Голос Моне прервался, словно он задавил в себе всхлип. Люсьен не знал, что делать. Обнять своего наставника? Посочувствовать ему? Похлопать по плечу и сказать, что все будет хорошо? Как и с отцом, Люсьену казалось неправильным утешать своих «дядьев»-художников. Они были столпами силы и решимости, они были гениями — как же можно даже помыслить о том, чтобы предлагать им нечто, помимо восхищения? Но затем он подумал о своих друзьях, которые тоже художники: о Винсенте, Анри, Бернаре, даже о Сёра, который заперся в собственной интеллектуальной крепости оптики и теории цвета, — их всех одолевали приступы спеси, которые сменялись душераздирающими сомнениями в себе. Разве Моне, Писсарро и Ренуар чем-то лучше? Да ладно.
Люсьен сказал:
— Все знают, женой художника быть нелегко, но вы…
Моне поднял руку с кистью перебить молодого человека:
— Твоя девушка, эта Жюльетт? Она болеет?
— Что? — Люсьен как раз оглядывал пруд с кувшинками — вдруг в нем проявится какой-то порядок. Что ж он рассчитывал услышать? — Жюльетт? Нет, она не болела.

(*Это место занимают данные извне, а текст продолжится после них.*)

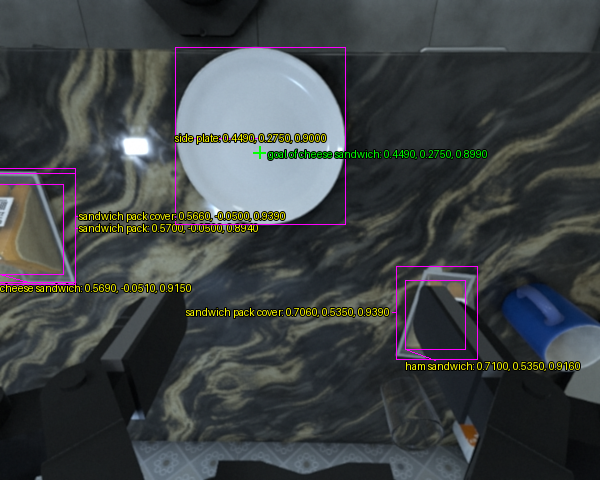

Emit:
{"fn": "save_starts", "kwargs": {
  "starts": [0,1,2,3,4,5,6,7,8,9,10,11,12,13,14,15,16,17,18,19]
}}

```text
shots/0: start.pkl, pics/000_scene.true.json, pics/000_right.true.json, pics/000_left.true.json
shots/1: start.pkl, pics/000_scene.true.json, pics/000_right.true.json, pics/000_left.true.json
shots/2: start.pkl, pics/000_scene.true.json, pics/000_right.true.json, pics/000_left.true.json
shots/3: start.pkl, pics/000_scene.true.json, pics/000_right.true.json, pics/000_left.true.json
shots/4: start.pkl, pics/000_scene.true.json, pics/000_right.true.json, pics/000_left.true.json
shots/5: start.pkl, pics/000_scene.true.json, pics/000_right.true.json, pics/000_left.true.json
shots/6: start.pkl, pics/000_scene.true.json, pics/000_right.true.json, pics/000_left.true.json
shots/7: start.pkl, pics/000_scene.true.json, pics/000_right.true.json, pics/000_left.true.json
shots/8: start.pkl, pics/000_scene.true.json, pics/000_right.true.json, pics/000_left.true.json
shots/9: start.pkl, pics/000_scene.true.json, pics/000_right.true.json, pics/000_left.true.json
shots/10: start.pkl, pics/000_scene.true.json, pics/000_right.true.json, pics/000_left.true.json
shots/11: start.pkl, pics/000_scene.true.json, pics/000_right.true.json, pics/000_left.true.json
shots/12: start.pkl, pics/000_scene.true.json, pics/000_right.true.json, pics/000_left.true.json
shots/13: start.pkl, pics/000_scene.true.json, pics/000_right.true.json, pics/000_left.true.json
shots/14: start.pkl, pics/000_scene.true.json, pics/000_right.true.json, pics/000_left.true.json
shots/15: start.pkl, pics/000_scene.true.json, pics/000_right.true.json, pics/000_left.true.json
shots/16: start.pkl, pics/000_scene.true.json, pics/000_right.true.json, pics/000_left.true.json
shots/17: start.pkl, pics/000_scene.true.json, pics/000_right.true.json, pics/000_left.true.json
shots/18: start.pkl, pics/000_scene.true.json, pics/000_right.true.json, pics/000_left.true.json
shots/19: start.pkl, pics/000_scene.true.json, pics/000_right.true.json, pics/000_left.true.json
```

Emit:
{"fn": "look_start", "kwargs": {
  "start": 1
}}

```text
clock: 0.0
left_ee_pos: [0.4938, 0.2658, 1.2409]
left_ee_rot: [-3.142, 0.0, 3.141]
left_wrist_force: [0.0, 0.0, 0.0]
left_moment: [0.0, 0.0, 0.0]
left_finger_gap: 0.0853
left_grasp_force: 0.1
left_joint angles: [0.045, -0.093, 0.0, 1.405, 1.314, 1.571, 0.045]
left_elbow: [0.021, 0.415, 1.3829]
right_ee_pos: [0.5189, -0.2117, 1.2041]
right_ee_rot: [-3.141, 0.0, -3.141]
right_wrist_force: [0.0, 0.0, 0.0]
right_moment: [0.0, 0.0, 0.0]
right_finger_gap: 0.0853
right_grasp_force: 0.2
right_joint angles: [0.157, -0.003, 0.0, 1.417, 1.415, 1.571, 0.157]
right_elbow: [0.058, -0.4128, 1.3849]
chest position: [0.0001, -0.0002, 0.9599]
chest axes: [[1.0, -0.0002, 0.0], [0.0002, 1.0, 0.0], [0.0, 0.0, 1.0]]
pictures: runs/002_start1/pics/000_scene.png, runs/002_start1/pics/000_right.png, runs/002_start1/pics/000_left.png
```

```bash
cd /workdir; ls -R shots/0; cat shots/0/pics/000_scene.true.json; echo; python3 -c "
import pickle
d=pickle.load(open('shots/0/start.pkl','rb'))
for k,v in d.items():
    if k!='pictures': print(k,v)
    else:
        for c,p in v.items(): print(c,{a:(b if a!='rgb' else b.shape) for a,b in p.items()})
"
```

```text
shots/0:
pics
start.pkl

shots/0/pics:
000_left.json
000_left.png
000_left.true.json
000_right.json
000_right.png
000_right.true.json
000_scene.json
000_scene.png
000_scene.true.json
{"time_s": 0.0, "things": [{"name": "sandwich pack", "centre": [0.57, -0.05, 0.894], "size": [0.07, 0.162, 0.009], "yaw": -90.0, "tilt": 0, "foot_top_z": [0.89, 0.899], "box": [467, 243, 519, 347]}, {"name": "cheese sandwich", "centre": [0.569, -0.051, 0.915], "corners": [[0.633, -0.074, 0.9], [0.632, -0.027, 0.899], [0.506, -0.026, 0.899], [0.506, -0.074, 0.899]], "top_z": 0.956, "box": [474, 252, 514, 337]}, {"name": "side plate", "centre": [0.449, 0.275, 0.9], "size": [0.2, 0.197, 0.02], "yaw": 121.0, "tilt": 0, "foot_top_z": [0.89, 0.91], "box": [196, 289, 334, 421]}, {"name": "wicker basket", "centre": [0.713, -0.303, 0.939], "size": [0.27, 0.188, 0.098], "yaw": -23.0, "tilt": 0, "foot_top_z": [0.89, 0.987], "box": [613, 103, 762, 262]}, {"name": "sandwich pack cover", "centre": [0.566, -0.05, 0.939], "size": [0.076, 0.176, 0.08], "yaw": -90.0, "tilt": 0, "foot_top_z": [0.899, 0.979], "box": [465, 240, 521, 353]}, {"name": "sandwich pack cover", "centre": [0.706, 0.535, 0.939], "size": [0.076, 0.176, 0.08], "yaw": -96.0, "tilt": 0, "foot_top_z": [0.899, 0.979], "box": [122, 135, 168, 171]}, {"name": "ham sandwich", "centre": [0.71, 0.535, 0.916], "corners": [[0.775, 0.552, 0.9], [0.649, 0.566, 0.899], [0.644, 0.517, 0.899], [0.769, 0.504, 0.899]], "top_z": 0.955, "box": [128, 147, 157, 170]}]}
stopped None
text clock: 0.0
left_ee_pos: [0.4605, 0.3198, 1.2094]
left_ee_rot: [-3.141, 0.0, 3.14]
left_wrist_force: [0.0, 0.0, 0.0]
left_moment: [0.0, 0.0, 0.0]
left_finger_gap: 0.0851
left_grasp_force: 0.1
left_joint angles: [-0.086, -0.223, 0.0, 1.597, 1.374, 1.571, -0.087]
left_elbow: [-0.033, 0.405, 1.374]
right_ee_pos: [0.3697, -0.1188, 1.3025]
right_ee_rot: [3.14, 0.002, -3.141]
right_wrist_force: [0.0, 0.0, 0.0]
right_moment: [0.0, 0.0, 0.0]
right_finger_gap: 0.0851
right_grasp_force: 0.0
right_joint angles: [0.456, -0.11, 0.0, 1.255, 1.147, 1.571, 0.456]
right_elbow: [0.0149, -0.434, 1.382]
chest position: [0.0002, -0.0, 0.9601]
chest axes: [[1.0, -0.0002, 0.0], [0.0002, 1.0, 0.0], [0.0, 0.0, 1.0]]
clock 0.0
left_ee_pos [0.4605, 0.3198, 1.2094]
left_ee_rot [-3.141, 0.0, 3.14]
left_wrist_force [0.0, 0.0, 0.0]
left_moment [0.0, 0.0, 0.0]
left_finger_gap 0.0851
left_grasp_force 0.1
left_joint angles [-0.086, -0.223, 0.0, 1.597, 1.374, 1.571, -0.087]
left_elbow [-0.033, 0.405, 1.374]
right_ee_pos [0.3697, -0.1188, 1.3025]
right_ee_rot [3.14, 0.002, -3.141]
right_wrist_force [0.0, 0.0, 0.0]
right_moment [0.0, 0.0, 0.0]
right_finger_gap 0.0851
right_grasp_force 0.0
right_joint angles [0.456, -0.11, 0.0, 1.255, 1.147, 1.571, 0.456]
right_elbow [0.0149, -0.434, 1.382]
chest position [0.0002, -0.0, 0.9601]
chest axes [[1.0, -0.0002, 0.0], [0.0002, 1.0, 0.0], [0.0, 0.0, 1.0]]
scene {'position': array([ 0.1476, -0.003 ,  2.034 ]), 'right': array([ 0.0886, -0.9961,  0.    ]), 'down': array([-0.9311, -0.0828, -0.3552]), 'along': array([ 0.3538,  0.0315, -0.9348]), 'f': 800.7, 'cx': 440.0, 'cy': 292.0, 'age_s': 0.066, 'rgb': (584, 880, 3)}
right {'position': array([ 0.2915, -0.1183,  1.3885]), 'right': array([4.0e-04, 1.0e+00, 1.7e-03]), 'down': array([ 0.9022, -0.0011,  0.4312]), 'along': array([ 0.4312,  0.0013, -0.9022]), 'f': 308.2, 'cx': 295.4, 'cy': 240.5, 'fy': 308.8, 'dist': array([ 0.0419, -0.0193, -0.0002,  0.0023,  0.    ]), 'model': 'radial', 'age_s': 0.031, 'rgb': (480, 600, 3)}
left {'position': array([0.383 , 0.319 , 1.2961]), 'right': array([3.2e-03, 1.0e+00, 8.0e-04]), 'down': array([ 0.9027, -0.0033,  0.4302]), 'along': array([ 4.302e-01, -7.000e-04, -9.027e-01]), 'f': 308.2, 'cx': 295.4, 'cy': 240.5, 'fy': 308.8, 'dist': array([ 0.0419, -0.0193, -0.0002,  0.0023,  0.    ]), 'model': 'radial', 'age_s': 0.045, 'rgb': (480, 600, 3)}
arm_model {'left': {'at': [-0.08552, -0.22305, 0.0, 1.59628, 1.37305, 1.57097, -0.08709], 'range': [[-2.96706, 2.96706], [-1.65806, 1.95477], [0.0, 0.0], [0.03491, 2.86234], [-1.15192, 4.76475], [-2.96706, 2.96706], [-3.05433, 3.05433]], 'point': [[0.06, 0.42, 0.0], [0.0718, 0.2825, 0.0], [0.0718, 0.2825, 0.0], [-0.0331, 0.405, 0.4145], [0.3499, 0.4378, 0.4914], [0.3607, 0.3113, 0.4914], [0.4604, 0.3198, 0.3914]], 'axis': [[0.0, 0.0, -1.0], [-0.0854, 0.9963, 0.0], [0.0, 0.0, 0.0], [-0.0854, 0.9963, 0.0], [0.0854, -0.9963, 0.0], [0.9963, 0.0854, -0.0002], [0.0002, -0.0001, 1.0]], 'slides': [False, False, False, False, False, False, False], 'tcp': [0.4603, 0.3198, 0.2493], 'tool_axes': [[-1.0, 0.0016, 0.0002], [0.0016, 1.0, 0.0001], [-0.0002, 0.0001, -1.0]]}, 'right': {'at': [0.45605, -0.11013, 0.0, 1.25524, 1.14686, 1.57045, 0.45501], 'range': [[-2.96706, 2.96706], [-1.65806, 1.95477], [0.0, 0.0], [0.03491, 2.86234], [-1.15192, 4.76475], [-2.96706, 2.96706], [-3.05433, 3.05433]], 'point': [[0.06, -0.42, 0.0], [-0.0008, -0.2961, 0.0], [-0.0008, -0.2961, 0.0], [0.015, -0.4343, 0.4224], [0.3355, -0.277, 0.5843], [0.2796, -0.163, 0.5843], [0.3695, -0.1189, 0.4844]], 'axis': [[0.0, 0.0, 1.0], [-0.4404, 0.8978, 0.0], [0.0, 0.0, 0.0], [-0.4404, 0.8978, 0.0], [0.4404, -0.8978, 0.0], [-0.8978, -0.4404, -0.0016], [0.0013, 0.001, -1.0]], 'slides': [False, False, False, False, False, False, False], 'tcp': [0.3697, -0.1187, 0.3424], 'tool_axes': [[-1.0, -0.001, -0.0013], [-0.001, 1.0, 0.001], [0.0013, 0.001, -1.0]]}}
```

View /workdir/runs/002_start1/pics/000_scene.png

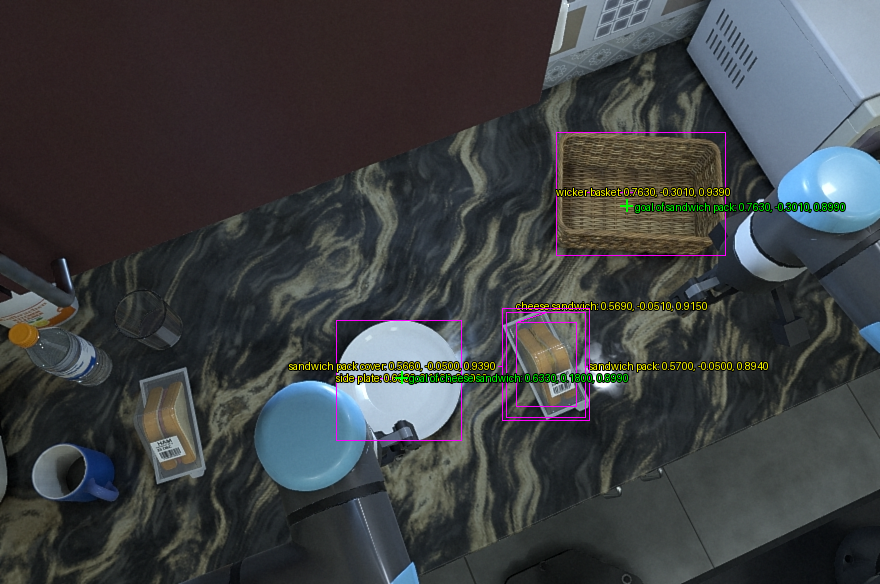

— Это хорошо, — сказал Моне. — Вероятно, она тебя бросила, пока ничего не случилось. А у Камилль заняло много лет, очень много. Но я старался ее спасти. По правде надеялся.
С этими словами Моне положил палитру наземь, бросил кисть в ведерко скипидара, свисавшее на цепи с мольберта, и встал.
— Пойдем со мной.
Моне провел Люсьена по всему саду к большому и тусклому каменному флигелю рядом с домом. Художник отпер дверь ключом, висевшим у него на часовой цепочке, и они зашли в мастерскую с высоким потолком и световыми люками, задрапированными белым, чтобы лучше рассеивался свет. Освещение здесь походило на то, что было и у Люсьена в сарае.
У одной стены размещались деревянные стойки, в которых, не соприкасаясь, сохли холсты, а на задней стене, до самого потолка, вплотную друг к другу висели десятки работ самого хозяина — главным образом, его сад и пейзажи, написанные вокруг Живерни. Завершенные картины стояли на полу рядов в десять, лицом к стене, чтобы не припадали пылью, пока их не покроют лаком.
— Наверное, бóльшую часть нужно отправить Дюран-Рюэлю, — сказал Моне. — Нехорошо так много держать в одном месте. Писсарро шестнадцать сотен потерял, когда пруссаки оккупировали его дом в войну. Они его картинами подвязывались как фартуками, когда устроили там скотобойню. Выстилали ими пол, чтобы кровь не протекла.